Он появился в двенадцатом часу, почему-то в мокром пальто — капли на плечах его блестели, словно черный рассыпанный бисер, и Кайли подумала: где он так вымок? Откуда так долго шел под дождем? Ведь он на машине ездит. Дэвид коротко кивнул, прошел мимо, обдав прохладой, и скрылся в кабинете. Кайли ждала, что сейчас раздастся привычный возглас: «Кофе!» — и уже даже потянулась к начальничьей кружке, но стукнула дверца шкафа, потом еле слышно заскрипело кресло, щелкнула крышка ноутбука.
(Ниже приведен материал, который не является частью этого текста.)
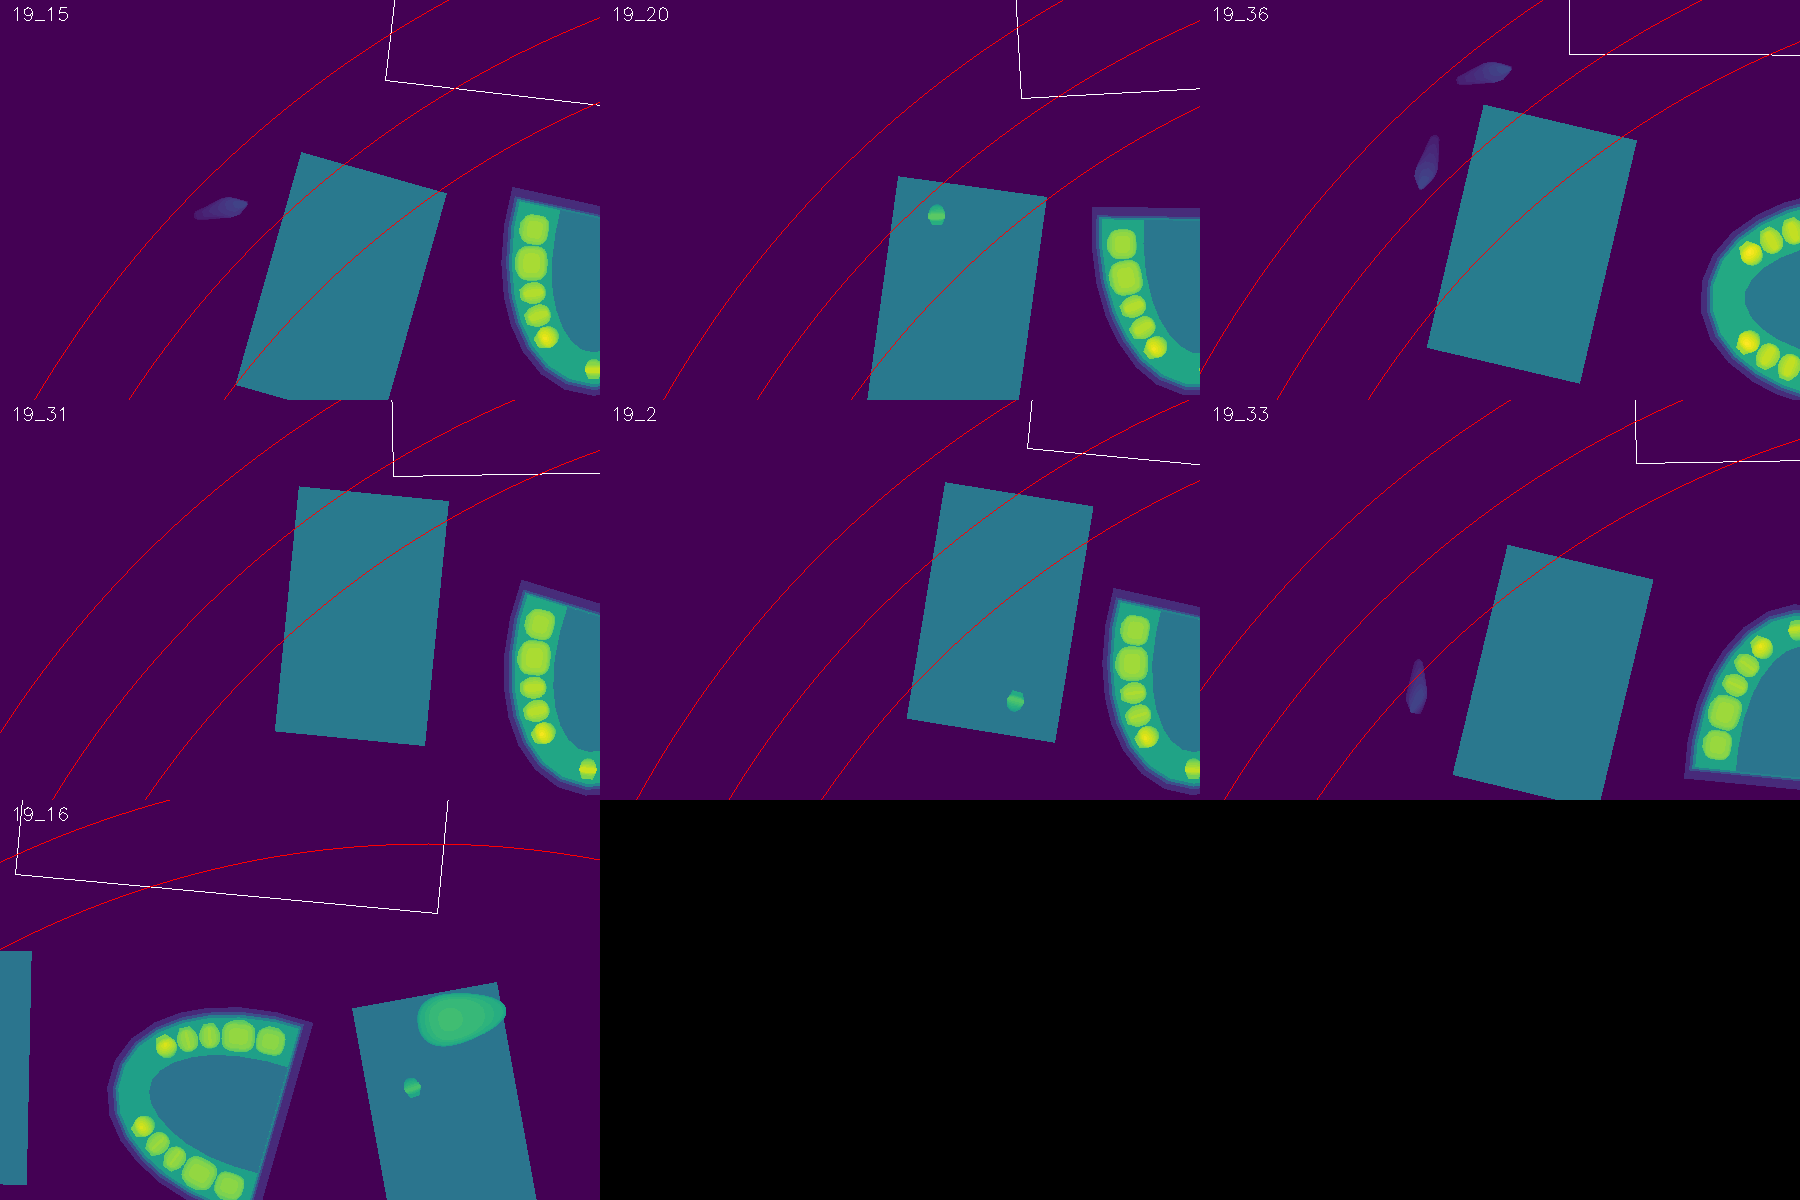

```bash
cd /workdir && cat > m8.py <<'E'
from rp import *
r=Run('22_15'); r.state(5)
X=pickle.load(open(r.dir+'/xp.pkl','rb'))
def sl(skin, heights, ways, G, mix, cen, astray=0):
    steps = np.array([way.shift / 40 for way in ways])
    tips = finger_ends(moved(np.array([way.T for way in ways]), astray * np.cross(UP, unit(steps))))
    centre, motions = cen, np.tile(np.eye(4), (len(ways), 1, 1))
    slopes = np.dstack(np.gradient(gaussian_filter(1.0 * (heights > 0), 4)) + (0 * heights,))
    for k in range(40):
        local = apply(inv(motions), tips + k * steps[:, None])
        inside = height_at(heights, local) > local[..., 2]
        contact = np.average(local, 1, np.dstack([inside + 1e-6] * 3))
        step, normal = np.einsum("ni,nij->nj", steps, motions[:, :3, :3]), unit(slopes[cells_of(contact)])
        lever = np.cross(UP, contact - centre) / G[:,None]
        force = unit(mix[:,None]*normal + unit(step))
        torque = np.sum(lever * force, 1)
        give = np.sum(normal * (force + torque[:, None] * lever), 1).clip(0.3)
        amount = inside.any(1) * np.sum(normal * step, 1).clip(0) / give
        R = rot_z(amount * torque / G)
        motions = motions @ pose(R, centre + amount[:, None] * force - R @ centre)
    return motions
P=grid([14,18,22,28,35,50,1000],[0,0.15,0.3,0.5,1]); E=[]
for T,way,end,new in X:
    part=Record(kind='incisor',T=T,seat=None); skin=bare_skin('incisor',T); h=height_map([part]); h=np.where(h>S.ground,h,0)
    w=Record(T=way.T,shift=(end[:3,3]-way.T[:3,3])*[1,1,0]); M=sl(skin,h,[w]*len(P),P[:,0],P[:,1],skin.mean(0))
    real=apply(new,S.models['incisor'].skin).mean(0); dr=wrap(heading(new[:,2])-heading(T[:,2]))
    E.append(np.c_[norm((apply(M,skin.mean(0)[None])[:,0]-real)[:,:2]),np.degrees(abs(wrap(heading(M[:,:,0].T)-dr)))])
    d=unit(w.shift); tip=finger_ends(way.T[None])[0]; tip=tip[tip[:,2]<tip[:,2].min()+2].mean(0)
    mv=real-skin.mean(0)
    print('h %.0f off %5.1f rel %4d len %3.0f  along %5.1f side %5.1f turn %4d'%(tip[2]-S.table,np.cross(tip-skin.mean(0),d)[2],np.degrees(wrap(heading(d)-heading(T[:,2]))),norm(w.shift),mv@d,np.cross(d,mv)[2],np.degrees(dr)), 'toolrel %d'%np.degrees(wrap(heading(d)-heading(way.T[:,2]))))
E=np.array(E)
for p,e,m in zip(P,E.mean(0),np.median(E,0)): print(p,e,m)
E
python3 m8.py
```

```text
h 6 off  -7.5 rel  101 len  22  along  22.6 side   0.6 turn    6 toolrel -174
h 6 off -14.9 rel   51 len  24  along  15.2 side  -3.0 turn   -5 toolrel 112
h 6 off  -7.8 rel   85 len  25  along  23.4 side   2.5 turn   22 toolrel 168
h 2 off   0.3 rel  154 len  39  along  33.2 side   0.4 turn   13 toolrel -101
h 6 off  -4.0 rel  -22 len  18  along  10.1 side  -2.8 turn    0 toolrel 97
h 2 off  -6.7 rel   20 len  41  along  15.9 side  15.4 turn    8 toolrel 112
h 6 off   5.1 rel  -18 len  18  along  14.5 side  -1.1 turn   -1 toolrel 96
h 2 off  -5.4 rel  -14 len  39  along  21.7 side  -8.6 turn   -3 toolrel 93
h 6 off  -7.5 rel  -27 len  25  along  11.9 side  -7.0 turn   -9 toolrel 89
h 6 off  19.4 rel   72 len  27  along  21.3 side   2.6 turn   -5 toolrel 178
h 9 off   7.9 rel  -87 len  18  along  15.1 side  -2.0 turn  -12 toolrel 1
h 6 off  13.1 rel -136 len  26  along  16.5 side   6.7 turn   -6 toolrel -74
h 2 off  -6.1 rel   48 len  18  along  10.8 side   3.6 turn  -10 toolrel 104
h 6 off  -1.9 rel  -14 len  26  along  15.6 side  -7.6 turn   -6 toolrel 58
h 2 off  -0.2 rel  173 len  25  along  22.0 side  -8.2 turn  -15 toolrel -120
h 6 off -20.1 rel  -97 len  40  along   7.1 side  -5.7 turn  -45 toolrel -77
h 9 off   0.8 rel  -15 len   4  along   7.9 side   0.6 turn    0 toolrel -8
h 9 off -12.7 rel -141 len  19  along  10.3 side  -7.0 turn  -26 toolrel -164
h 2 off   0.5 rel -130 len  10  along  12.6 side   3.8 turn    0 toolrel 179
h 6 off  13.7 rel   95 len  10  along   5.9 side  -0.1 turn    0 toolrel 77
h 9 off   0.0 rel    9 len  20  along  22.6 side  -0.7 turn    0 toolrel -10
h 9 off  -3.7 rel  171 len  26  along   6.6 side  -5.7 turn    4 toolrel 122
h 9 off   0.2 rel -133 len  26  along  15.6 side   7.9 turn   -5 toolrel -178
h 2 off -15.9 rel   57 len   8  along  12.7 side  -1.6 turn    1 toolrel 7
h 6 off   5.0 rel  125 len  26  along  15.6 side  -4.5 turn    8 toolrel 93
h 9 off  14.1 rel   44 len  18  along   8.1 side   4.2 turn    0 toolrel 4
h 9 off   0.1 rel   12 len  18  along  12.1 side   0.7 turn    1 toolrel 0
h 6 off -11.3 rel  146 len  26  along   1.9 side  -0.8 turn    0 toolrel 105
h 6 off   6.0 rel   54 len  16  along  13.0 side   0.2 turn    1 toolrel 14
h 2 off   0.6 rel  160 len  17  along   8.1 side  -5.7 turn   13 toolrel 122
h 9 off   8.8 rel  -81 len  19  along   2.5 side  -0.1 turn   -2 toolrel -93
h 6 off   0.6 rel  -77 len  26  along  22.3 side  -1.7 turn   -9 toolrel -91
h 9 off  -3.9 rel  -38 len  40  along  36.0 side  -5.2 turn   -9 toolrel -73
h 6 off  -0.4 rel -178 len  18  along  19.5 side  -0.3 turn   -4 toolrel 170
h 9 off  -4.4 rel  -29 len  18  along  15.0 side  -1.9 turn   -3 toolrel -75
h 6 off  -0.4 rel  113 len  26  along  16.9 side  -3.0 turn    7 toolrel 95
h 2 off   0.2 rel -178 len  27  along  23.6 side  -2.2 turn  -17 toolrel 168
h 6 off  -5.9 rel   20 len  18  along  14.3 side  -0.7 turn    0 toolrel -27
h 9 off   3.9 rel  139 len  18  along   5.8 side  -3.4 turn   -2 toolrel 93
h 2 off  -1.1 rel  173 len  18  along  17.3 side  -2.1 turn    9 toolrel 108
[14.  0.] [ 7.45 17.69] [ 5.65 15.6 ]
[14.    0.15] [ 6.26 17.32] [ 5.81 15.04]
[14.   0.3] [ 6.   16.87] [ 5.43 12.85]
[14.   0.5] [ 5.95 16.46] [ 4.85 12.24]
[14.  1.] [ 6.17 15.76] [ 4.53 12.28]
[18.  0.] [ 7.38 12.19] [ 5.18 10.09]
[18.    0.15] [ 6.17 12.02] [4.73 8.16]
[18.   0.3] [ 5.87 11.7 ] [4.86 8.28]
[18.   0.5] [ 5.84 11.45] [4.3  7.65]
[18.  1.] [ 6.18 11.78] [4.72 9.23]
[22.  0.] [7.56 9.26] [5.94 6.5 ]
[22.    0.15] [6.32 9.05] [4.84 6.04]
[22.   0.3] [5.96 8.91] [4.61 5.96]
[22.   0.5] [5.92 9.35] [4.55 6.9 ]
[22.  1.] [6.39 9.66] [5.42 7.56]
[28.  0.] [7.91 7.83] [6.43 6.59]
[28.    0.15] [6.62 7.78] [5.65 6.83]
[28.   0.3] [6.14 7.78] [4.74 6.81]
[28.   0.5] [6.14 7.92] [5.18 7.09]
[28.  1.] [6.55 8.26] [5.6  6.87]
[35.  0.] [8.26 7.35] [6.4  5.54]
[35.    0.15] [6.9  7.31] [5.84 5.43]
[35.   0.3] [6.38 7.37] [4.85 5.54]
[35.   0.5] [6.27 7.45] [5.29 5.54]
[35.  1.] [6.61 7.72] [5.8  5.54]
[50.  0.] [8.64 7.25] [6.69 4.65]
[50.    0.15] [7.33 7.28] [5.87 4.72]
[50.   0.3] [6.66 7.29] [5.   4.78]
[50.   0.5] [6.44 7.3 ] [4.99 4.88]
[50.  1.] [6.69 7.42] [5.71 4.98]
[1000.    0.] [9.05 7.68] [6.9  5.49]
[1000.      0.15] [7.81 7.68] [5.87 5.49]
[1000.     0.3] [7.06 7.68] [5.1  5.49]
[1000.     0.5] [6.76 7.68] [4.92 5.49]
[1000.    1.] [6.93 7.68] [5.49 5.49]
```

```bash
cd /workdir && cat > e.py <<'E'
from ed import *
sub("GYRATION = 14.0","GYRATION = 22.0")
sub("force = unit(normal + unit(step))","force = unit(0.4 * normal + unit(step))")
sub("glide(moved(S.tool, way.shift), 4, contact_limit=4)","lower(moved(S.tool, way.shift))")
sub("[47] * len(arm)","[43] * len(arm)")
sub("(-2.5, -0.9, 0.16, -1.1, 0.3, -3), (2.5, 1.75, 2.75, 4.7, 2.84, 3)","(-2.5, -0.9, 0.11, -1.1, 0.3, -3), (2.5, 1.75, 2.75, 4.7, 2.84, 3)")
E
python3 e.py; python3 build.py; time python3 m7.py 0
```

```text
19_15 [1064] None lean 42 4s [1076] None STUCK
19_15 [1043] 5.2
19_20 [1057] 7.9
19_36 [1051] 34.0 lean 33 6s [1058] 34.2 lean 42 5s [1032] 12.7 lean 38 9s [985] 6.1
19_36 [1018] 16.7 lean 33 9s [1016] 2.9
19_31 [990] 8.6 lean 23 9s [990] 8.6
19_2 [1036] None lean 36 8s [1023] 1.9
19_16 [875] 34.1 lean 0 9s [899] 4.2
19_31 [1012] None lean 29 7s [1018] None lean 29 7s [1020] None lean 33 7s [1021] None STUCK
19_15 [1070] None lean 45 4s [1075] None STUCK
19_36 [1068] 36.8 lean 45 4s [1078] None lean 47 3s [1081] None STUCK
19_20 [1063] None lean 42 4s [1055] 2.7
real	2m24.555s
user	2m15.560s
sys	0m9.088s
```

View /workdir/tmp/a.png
И тишина. Может, заглянуть, спросить? Или, если сам не зовет, не стоит?
Кайли решила, что не стоит. Наверное, он там думает. Мыслительному процессу мешать нельзя.
Дэвид позвал ее минут через пятнадцать. Выглянул и попросил:
— Зайдите, мисс Уильямс.
От этого обращения — а в приемной никого не было, и потому Дэвид должен был бы назвать Кайли по имени, как обычно! — и от его пятнадцатиминутного молчания ей сделалось совсем муторно.
Он на меня за что-то обиделся, подумала Кайли. Может, я ему кофе вчера не так подала. Или это потому, что я с ним в театры ходить отказалась. Вернее, не в театры ходить, а безумно целоваться на улицах, так это почти одно и то же.
Она осторожно, мелко ступая, словно это могло как-то отменить или отсрочить грядущую неприятность, вошла и остановилась, вопросительно глядя на Дэвида.
— Закройте дверь, — негромко велел он, глядя не на Кайли, а в экран ноутбука. Правая рука лежала на мышке, но Дэвид не щелкал кнопками и колесико не вертел. — И заприте.